Köln – Die Englische Woche des 1. FC Köln verlief effektiv und effizient zugleich: Mit neun Punkten war sie erfolgreich und damit höchst effektiv, weil der FC das maximal mögliche Ziel mit drei Siegen aus drei Spielen erreichte. Sie war aber auch in Sachen Kosten-Nutzen-Relation höchst effizient. Denn dafür, dass der FC so wenig Spielerisches zustande brachte, stand am Ende ein perfekter Return on Investment.

Das war gut

Markus Anfang lobte seine Mannschaft am Sonntag nach dem 2:1 in Ingolstadt für die Leidenschaft, die seine Spieler auf den Rasen gebracht hatten. Tatsächlich waren der Einsatz und die nötige Härte gegen unangenehme Schanzer der Schlüssel zum Erfolg gewesen. Wenn es spielerisch schon nicht läuft, muss eine Mannschaft dem Gegner alles abverlangen, um im Zweifel glücklich zu siegen.

Dass dies gelang, war zunächst einer verbesserten Defensive geschuldet. Zwar musste Timo Horn in den ersten zehn Minuten zweimal eingreifen und hatte anschließend Glück, dass Dario Lezcano aus aussichtsreicher Position zweimal verzog. Doch gerade in Hälfte zwei ließ Köln defensiv nahezu nichts mehr anbrennen. Großchancen für Ingolstadt gab es keine mehr – der Anschlusstreffer wäre nicht gefallen, hätte Rafael Czichos kein Luftloch geschlagen. Dann wäre es auch das zweite Spiel ohne Gegentor in Folge geworden. Insofern konnte die Anfang-Elf zufrieden sein mit dem Gebotenen.

Und dann war da noch das Ausnutzen der wenigen Torchancen, die man sich selbst zwar nicht herausspielte, aber doch serviert bekam. Der Elfmeter, den Jhon Cordoba durch seine Explosivität herausholte und den Anthony Modeste sicher verwandelte. Der Eckball, den Johannes Geis perfekt auf den Fuß von Dominick Drexler servierte. Wem spielerisch wenig gelingt, der muss in den wenigen Momenten, die sich bieten, zuschlagen.

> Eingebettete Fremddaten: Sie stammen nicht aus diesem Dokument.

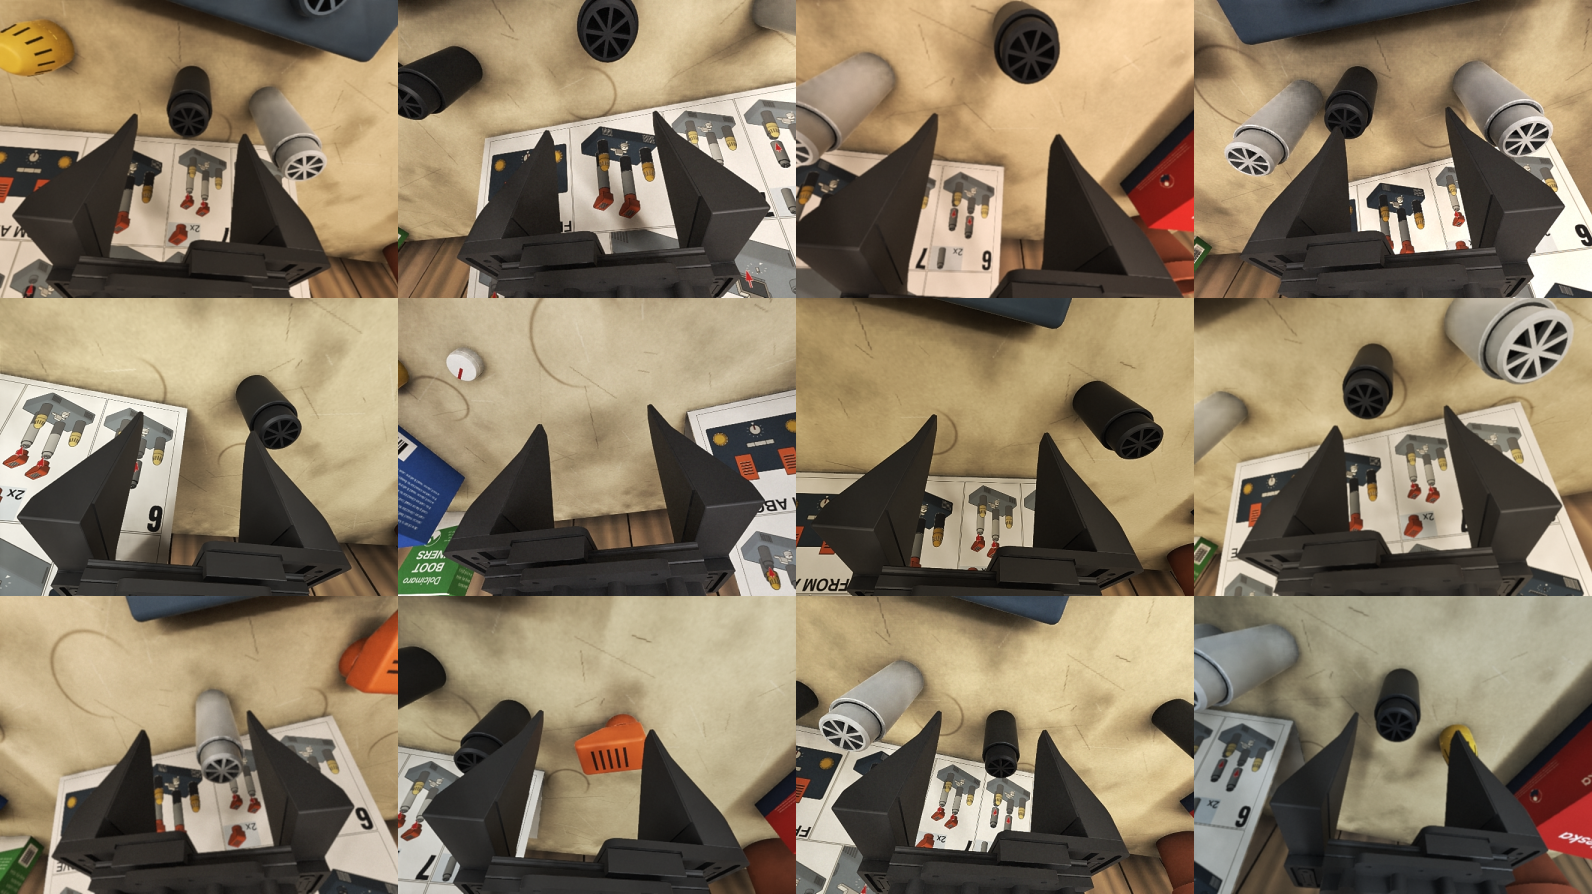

So wie gegen Sandhausen, in Aue, in Ingolstadt. Das ist nicht schön anzusehen, aber eben effizient.

Aus der Englischen Woche bleibt also das Positive zurück mit nur zwei Gegentoren in drei Spielen, einer über die Spiele besser gewordenen Defensive sowie drei Toren nach Ecken und Freistößen in drei Spielen. Nicht auszumalen, was der FC erreichen könnte, wenn er jetzt auch spielerisch wieder abrufen würde, was er in dieser Saison schon gezeigt hat.